4. This kind of divine love that God has and that we are called upon to practice is not a feeling, but is a commitment to sacrificial action.
a. I like Chip Ingram’s definition of this kind of love: “Love is giving to someone what they need most, when they deserve it least, at great personal cost to yourself.”
b. If God was commanding us to feel a certain way rather than act a certain way, He would be putting on us a burden that we could not bear.
c. God would be asking us to do the impossible, for there is no way we can have a nice, warm, comfortable feelings about an enemy.
5. True agape love is an action, not a feeling – it is choosing to act in the best interest of another person, at the expense of your own interests and regardless of your own feelings.
a. Marriage is able to survive its ups and downs when both spouses determine to love each other regardless of feelings, or personal cost.
b. Church families are able to thrive when agape love reigns.
c. This kind of love wins and conquers – it conquers you first, then it captures the hearts of others.
L. Now, to say that agape love is the highest form of love is not to say other kinds of love are insignificant or trivial.

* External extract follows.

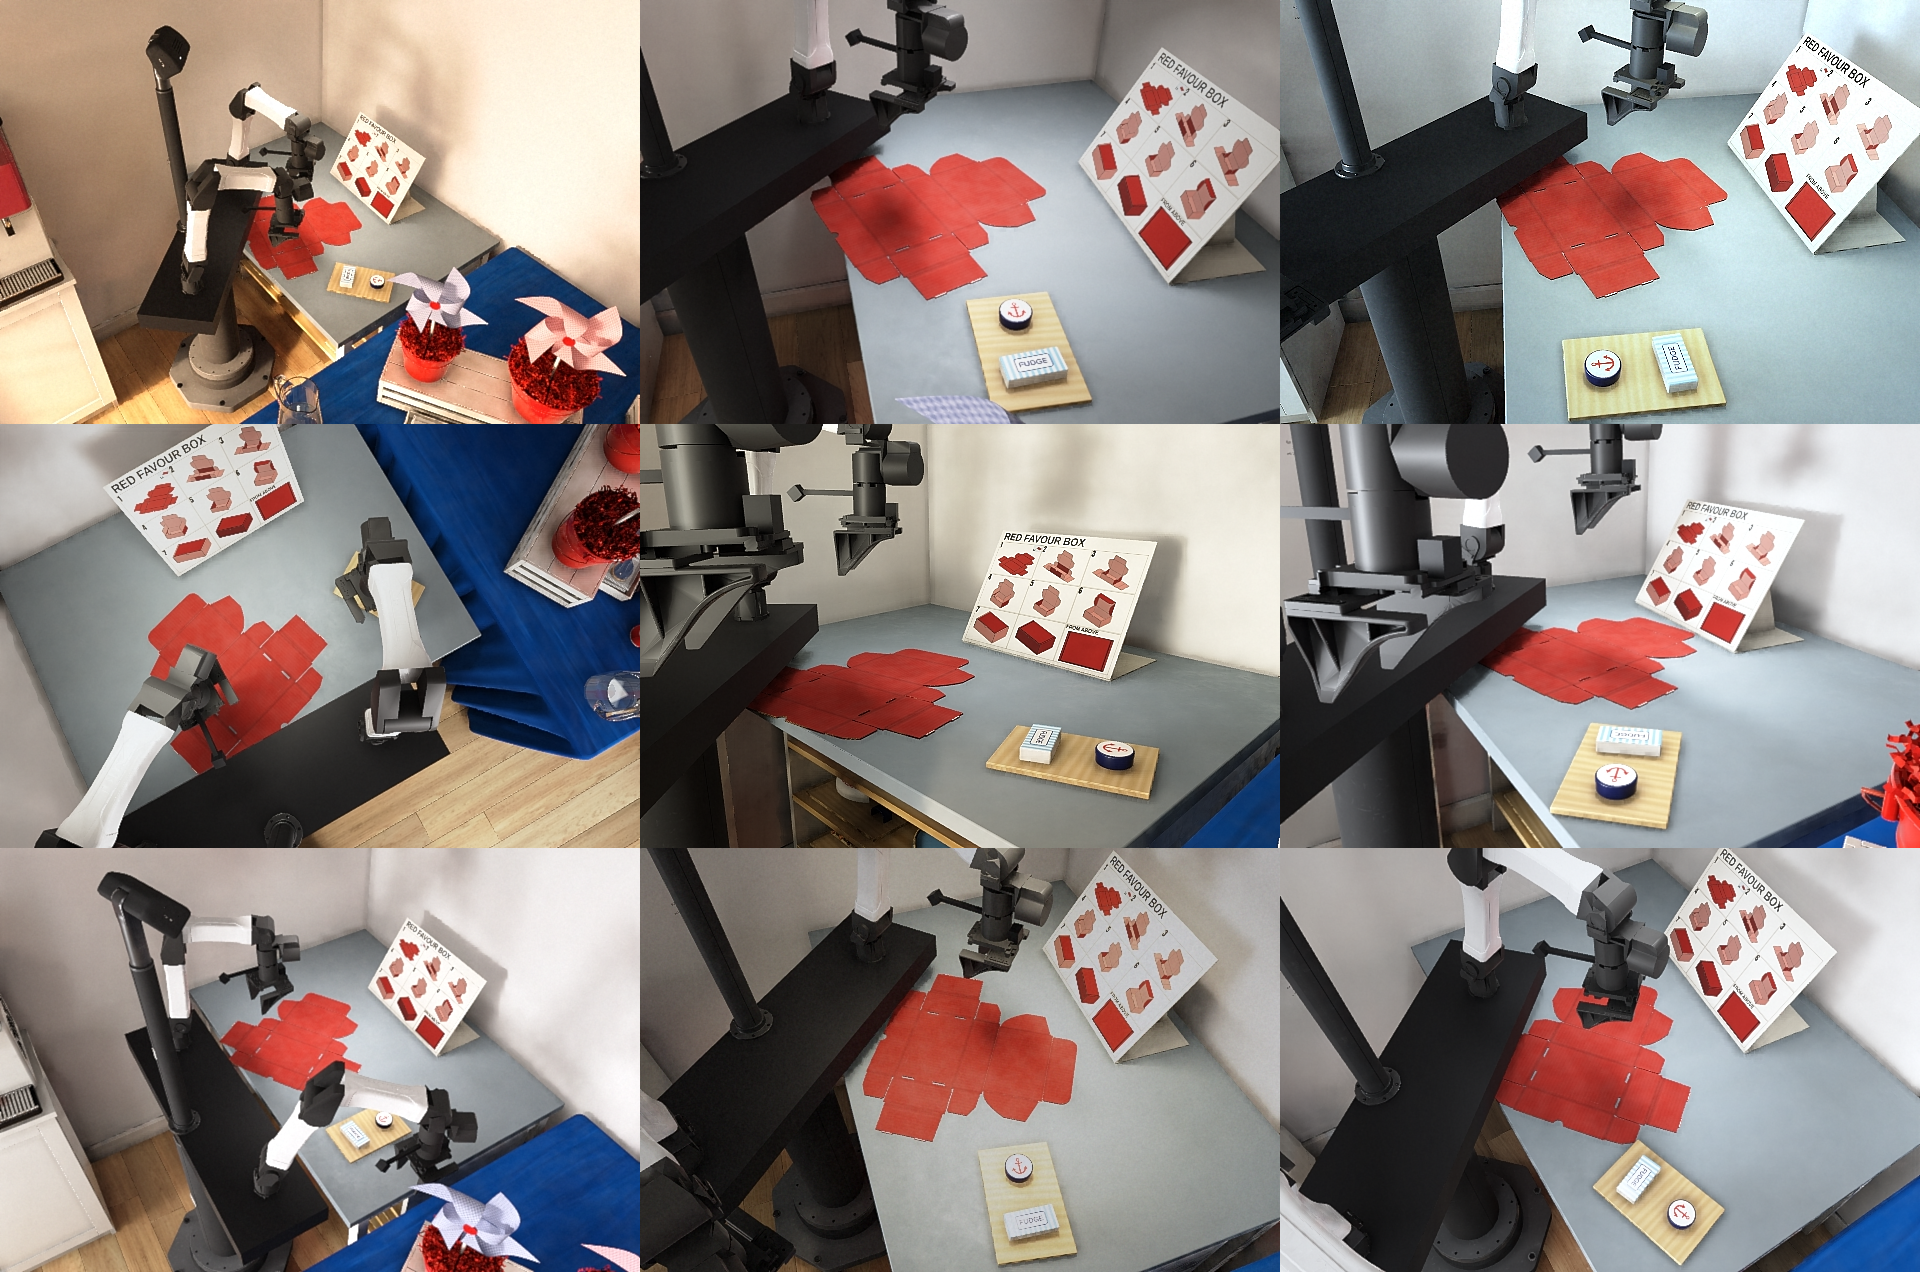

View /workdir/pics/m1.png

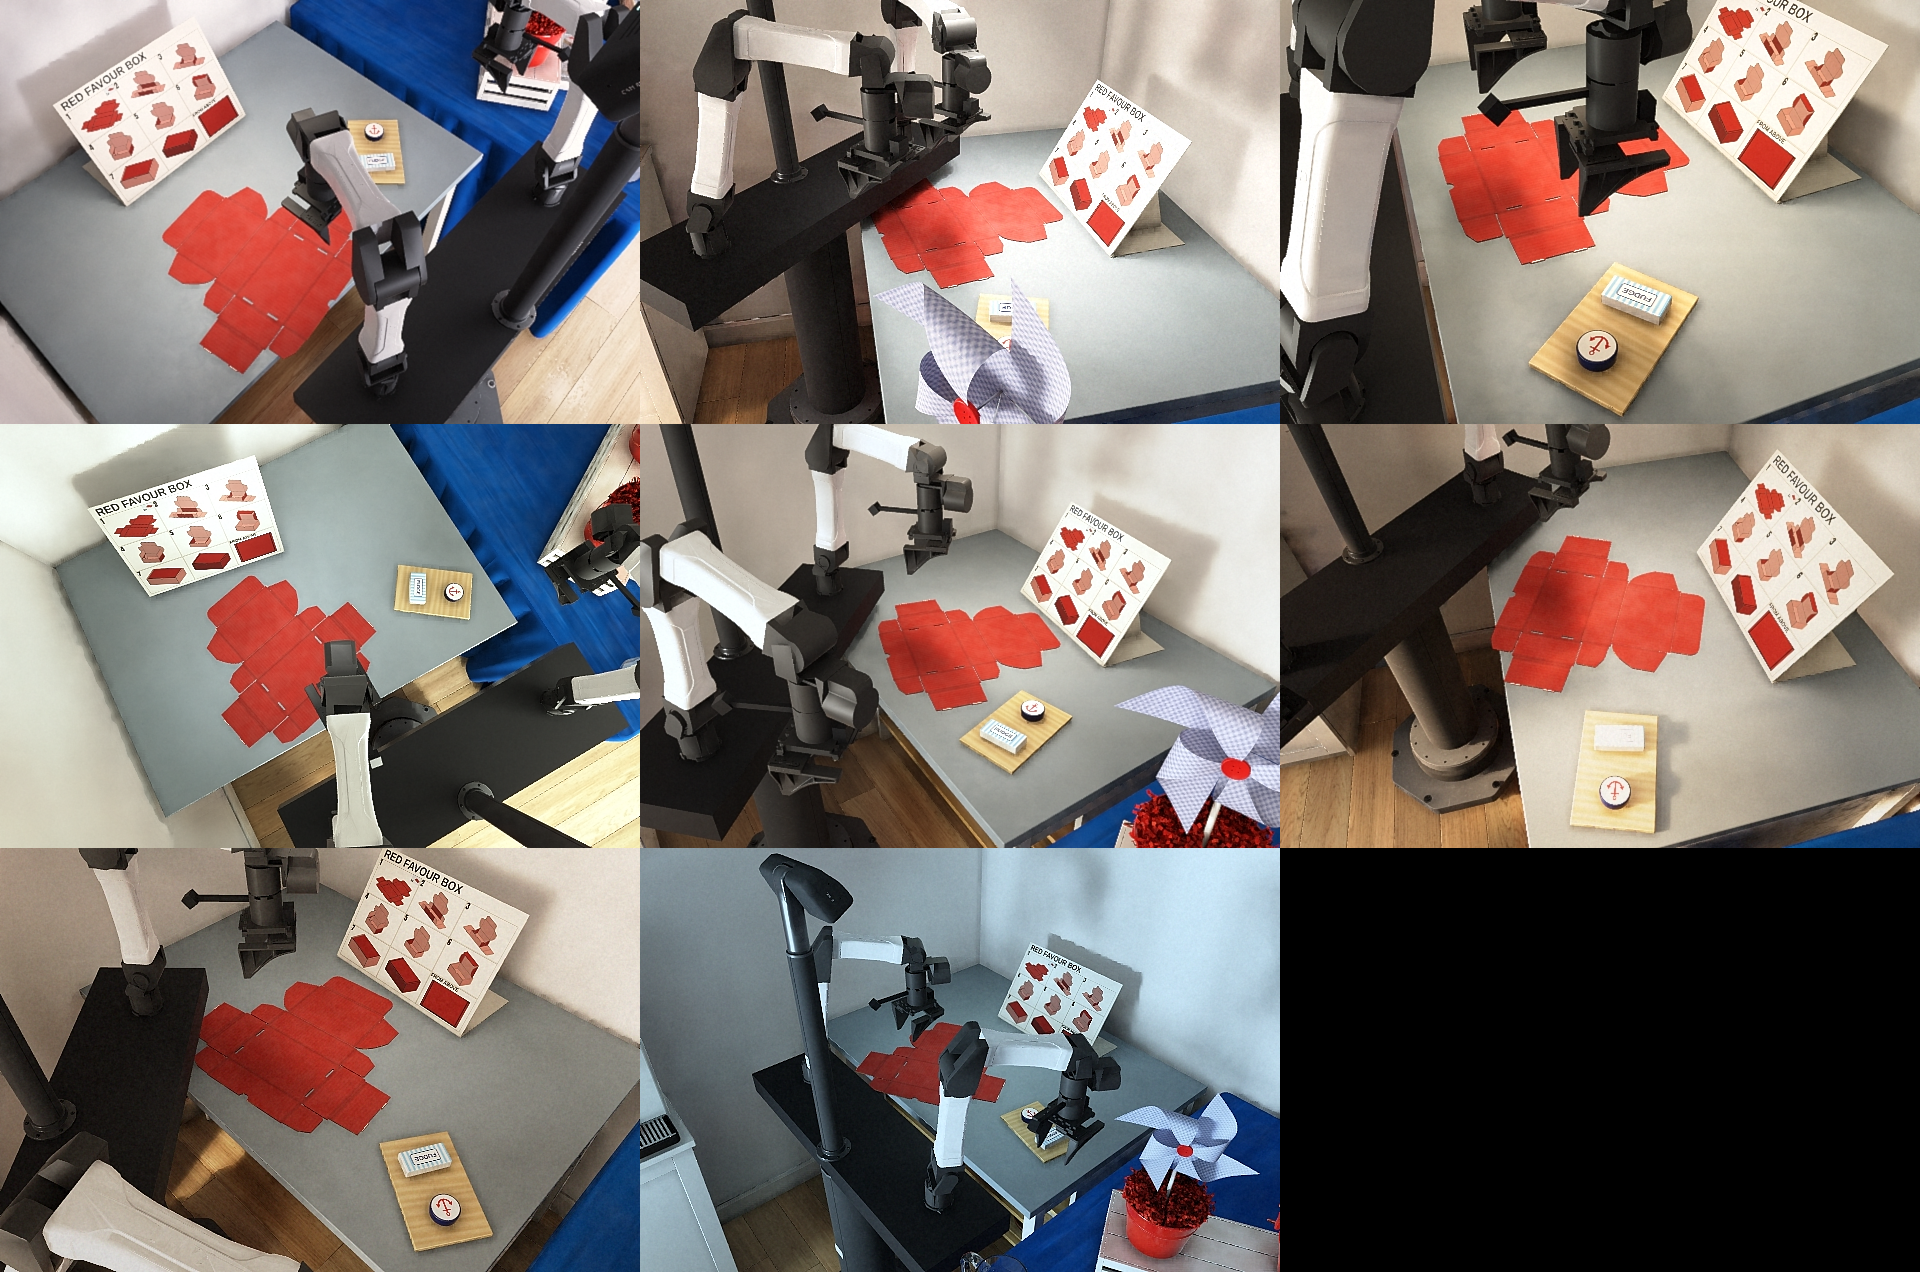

1. As we have already discussed, God created romantic, sexual love (eros) to be expressed in marriage between husbands and wives.
a. God has created us to live in families and natural or familial affection (storge) is needed.
b. God also created us to be connected to friends (philia)—to live in community.
c. I am not trivializing these other kinds of love by saying agape is the highest form of love.
d. These other forms of love are significant and meaningful.
2. All the loves bleed into each other and overlap in some ways.
a. Some kinds of love can be present simultaneously in certain relationships.
b. I believe that agape love is needed in some measure in every kind of love – eros, storge, and philia.
c. If we remove agape love, then the remaining types of love are too unstable to sustain a relationship.